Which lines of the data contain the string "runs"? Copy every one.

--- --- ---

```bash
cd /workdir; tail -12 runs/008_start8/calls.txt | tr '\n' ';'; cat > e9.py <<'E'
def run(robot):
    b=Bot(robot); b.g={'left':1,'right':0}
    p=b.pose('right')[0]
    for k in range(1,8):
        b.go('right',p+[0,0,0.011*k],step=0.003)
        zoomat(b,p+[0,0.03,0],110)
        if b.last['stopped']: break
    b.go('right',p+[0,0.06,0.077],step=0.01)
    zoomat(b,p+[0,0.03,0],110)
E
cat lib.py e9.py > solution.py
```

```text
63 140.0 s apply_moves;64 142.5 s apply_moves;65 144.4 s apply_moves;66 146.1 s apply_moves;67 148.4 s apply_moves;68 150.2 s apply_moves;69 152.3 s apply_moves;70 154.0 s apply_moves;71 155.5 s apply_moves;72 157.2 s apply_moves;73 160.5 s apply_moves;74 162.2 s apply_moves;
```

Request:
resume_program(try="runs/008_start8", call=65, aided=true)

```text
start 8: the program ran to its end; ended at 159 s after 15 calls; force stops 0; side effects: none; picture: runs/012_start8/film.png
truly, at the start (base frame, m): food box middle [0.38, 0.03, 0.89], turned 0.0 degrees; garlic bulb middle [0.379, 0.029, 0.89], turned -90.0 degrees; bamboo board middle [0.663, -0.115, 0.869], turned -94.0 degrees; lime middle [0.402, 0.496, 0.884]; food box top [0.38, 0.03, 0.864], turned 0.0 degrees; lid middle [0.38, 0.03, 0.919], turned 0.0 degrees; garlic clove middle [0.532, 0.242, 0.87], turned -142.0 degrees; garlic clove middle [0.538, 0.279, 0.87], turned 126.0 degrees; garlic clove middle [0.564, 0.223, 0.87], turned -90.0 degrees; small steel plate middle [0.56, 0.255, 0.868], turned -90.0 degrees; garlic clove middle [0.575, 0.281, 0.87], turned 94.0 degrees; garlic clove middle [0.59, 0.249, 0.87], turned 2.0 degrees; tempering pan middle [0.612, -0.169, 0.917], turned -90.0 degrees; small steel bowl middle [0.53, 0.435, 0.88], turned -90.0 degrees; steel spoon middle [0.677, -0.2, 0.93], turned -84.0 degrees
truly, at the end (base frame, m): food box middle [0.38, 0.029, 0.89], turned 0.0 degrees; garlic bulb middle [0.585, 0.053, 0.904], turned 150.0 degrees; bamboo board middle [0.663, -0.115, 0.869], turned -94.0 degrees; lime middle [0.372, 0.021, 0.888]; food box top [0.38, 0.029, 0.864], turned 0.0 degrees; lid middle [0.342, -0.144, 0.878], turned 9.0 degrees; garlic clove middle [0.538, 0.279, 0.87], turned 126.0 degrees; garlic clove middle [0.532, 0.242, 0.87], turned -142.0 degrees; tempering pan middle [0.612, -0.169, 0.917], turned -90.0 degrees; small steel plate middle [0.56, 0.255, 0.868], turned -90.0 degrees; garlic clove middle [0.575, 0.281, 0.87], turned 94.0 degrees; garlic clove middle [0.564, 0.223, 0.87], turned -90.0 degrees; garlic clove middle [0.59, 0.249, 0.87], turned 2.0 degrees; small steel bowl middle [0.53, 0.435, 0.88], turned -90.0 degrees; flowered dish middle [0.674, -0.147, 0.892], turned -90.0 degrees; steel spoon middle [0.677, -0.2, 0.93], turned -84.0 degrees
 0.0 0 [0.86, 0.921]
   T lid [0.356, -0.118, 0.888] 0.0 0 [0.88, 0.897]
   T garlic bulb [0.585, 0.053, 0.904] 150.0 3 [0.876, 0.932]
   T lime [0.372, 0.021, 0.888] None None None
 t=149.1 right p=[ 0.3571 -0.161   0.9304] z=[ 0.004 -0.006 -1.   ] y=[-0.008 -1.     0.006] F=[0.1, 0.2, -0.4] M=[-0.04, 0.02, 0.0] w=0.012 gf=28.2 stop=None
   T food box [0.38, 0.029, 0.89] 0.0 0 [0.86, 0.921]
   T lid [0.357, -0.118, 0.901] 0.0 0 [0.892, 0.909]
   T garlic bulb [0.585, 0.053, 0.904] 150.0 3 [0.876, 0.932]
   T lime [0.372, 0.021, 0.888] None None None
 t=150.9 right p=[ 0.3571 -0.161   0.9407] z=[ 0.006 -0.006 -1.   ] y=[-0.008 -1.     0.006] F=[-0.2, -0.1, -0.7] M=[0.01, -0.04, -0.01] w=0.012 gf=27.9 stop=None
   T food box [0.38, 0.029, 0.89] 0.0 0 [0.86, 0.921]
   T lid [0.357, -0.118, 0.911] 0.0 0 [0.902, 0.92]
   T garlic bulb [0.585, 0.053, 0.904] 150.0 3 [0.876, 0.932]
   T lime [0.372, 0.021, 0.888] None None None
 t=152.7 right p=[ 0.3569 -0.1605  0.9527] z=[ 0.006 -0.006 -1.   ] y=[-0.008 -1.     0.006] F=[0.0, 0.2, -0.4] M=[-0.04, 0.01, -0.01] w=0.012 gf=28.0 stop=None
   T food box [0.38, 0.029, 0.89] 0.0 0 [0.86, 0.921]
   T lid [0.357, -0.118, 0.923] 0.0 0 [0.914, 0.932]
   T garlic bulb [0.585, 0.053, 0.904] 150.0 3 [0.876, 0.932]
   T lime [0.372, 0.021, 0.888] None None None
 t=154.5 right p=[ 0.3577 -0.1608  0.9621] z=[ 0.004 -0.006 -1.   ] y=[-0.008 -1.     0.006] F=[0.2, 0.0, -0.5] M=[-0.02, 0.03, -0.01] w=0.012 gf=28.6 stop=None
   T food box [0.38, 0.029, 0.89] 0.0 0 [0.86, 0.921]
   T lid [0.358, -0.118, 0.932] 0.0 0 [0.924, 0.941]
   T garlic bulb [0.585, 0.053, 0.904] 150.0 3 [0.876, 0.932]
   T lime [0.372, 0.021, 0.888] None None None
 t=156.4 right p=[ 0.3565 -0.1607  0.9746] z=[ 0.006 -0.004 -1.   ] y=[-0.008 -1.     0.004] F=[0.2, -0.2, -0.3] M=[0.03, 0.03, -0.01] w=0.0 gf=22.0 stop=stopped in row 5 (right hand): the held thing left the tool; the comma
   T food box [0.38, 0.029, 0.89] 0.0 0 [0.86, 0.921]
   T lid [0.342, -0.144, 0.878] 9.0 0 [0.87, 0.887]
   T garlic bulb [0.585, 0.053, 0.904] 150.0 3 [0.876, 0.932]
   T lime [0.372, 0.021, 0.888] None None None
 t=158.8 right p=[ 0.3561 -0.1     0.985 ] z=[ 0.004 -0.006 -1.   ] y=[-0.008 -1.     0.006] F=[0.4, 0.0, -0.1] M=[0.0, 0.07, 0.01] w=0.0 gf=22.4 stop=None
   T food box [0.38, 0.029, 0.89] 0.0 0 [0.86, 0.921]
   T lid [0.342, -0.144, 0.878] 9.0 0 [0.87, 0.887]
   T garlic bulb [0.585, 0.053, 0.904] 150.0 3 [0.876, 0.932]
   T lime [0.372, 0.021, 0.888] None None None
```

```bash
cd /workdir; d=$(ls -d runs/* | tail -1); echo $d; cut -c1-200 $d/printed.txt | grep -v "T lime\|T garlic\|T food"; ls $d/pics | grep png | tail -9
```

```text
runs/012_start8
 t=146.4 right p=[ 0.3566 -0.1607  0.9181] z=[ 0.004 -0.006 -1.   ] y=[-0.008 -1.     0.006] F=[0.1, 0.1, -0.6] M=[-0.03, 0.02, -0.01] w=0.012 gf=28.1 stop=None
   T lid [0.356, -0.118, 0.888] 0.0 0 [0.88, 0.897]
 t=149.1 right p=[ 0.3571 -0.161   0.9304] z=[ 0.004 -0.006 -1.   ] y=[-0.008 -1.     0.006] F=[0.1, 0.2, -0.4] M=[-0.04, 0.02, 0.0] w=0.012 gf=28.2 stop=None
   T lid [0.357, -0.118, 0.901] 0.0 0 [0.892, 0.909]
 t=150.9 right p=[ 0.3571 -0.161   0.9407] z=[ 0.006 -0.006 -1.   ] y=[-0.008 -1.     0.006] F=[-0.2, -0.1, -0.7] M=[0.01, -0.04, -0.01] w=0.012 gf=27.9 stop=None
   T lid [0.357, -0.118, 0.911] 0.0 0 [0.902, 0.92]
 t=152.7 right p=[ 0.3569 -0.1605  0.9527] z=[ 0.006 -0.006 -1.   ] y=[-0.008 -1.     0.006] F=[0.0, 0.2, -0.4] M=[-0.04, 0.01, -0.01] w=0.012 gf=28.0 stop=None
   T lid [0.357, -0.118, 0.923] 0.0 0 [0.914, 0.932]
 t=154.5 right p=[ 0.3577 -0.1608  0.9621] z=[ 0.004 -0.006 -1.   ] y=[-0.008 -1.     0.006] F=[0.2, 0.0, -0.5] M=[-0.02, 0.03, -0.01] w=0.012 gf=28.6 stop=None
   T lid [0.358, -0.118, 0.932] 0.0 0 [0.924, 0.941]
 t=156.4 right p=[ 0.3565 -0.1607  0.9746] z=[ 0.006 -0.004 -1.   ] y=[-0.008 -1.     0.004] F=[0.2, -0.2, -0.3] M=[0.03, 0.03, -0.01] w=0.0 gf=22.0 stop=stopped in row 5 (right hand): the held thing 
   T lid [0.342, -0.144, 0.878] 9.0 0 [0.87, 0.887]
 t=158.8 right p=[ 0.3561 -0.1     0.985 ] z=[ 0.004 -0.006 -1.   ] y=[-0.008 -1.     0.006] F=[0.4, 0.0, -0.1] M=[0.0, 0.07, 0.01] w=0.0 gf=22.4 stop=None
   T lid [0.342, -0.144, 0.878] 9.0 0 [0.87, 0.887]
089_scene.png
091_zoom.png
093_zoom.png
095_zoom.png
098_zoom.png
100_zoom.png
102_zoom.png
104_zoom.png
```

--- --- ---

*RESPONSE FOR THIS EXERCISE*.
cd /workdir; tail -12 runs/008_start8/calls.txt | tr '\n' ';'; cat > e9.py <<'E'
resume_program(try="runs/008_start8", call=65, aided=true)
start 8: the program ran to its end; ended at 159 s after 15 calls; force stops 0; side effects: none; picture: runs/012_start8/film.png
cd /workdir; d=$(ls -d runs/* | tail -1); echo $d; cut -c1-200 $d/printed.txt | grep -v "T lime\|T garlic\|T food"; ls $d/pics | grep png | tail -9
runs/012_start8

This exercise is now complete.